Nitrogen Evaporator Comparison Organomation MICROVAP vs. Porvair UltraVap

Importance of the topic

Sample evaporation under a controlled nitrogen stream is a foundational step in numerous analytical workflows, including environmental testing, pharmaceutical development, and food safety. The efficiency, reproducibility, and safety of this process directly influence downstream analysis, throughput, and operational costs.

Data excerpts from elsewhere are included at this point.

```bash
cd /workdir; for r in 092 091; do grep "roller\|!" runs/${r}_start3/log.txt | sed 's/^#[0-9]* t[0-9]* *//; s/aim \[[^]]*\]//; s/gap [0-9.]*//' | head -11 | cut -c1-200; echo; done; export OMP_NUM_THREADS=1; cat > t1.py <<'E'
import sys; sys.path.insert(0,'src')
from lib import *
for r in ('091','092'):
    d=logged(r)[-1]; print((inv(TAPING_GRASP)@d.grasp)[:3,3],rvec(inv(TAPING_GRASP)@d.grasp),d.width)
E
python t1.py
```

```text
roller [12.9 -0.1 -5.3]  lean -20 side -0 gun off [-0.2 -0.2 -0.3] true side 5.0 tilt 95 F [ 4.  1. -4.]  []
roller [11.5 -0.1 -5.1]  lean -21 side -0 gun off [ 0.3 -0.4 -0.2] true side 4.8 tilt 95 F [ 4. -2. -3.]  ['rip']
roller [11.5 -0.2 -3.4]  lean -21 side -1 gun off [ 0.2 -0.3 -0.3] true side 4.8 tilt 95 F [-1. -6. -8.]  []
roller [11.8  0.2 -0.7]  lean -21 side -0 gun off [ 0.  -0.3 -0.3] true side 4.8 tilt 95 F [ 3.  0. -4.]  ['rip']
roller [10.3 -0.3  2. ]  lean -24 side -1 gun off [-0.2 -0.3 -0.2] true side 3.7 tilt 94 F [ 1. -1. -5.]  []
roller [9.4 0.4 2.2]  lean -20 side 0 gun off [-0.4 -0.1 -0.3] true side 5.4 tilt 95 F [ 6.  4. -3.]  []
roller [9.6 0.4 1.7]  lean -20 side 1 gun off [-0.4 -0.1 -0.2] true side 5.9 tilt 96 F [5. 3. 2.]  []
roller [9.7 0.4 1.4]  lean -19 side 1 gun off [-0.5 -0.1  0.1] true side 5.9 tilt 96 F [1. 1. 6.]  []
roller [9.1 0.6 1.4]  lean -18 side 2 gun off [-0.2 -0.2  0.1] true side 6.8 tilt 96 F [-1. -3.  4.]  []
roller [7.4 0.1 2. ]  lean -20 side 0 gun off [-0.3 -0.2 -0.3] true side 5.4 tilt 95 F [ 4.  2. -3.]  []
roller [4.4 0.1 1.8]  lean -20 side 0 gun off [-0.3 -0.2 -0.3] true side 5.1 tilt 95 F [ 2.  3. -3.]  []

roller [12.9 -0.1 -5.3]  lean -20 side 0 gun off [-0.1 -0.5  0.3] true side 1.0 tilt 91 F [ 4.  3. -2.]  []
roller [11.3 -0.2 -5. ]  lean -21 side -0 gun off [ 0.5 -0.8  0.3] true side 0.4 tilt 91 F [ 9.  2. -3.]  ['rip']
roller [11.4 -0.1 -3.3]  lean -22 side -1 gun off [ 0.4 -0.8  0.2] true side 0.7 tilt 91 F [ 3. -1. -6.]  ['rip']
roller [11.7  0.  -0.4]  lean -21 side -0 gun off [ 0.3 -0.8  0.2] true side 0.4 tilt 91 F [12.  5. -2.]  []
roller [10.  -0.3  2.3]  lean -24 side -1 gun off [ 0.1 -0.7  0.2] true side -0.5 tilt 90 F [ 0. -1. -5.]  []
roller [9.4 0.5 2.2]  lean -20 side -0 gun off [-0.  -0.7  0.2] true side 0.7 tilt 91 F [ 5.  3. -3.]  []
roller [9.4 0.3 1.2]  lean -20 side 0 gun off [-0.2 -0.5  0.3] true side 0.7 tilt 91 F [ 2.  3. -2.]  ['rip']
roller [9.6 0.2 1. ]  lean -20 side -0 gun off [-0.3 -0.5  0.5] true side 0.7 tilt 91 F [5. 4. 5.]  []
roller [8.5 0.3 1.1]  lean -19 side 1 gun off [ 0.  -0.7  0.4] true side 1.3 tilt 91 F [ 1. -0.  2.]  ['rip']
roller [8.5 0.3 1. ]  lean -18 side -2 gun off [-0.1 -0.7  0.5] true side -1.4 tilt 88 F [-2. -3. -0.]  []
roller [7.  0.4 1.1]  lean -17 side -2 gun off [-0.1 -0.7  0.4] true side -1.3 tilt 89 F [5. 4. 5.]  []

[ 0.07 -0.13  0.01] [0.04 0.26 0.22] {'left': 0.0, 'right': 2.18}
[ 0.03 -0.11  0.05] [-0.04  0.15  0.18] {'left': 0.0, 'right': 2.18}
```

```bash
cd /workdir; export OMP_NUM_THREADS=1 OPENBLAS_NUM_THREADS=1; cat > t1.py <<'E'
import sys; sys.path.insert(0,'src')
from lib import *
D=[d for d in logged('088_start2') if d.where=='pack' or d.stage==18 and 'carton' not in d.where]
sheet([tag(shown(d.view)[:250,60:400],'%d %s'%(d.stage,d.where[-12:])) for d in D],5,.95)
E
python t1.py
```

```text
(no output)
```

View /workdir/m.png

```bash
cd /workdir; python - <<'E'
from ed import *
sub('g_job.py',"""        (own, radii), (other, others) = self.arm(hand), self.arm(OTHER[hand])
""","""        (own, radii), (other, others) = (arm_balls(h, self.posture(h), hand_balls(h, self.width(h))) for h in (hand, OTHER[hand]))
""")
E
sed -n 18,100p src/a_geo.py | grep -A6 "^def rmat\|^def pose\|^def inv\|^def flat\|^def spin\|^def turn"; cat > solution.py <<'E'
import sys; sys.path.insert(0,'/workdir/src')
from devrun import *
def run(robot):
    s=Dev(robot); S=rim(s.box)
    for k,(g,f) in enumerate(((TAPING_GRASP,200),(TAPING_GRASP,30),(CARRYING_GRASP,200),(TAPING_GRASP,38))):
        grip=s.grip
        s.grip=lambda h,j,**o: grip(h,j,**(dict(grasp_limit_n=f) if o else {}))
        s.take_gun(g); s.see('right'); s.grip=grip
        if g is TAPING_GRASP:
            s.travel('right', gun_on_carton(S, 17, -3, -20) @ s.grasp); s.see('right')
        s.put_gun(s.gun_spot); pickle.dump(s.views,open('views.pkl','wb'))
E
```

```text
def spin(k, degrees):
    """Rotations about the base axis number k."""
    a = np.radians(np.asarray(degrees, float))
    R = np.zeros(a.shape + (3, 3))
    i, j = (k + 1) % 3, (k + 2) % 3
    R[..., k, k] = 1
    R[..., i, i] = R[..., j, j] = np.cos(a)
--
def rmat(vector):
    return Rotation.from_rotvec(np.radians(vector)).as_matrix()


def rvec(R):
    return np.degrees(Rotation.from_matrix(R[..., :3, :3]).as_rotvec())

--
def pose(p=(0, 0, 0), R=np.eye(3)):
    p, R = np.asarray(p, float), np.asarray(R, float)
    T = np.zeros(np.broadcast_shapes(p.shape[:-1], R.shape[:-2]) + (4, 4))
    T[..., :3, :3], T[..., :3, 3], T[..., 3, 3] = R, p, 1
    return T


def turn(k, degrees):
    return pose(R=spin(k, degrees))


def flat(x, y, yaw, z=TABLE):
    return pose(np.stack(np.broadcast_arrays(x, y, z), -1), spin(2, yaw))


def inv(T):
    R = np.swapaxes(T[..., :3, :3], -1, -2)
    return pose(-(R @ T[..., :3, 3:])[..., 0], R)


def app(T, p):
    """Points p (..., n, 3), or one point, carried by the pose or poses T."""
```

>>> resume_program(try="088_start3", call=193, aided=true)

Study objectives and overview

This comparison evaluates two widely used benchtop nitrogen evaporators, the Organomation MICROVAP and the Porvair UltraVap, across criteria such as price, capacity, temperature range, gas consumption, chemical compatibility, automation, and user convenience. The aim is to guide laboratories in selecting the optimal instrument for their specific needs.

Methodology and instrumentation

Both devices were assessed on their technical specifications and operational features. Key instrument parameters include:

• Sample capacity: MICROVAP (6, 15, or 24 tubes; one or three microplates), UltraVap (12, 24, or 48 tubes; one or two microplates)
• Temperature control: MICROVAP solid aluminum block (ambient to 130 °C), UltraVap models (up to 60 °C or 80 °C)
• Nitrogen flow: MICROVAP (2–8 L/min per tube; 25–75 L/min per plate), UltraVap (60–90 L/min per manifold)
• Material compatibility: PTFE-coated MICROVAP safe to 3 M HCl; UltraVap incompatible with corrosive solvents
• Automation and controls: MICROVAP button interface; UltraVap touchscreen, saved methods, RS232 and CAN BUS connectivity

Main results and discussion

Price: MICROVAP offers a lower entry cost (starting near 1–3k USD) compared with UltraVap (13–23k USD).
Capacity and throughput: UltraVap supports higher tube and microplate counts (up to 48 tubes or 384-well plates) versus MICROVAP’s maximum of 24 tubes or 96-well plates.
Temperature performance: MICROVAP achieves faster evaporation of high-boiling solvents via its 130 °C block. UltraVap’s lower maximum temperature may limit some applications.
Gas consumption: The MICROVAP’s reduced nitrogen demand yields operational savings for labs with limited gas supply or generator systems.
Chemical resistance: PTFE coating in MICROVAP models extends instrument lifetime when processing corrosive reagents; UltraVap is restricted to non-corrosive solvents.
Automation and user interface: UltraVap’s digital touchscreen, method storage, and robotics integration enhance hands-off workflows. MICROVAP remains a straightforward, maintenance-light solution.
Placement: UltraVap can connect to external exhaust systems, freeing fume-hood space. MICROVAP is designed primarily for fume-hood use.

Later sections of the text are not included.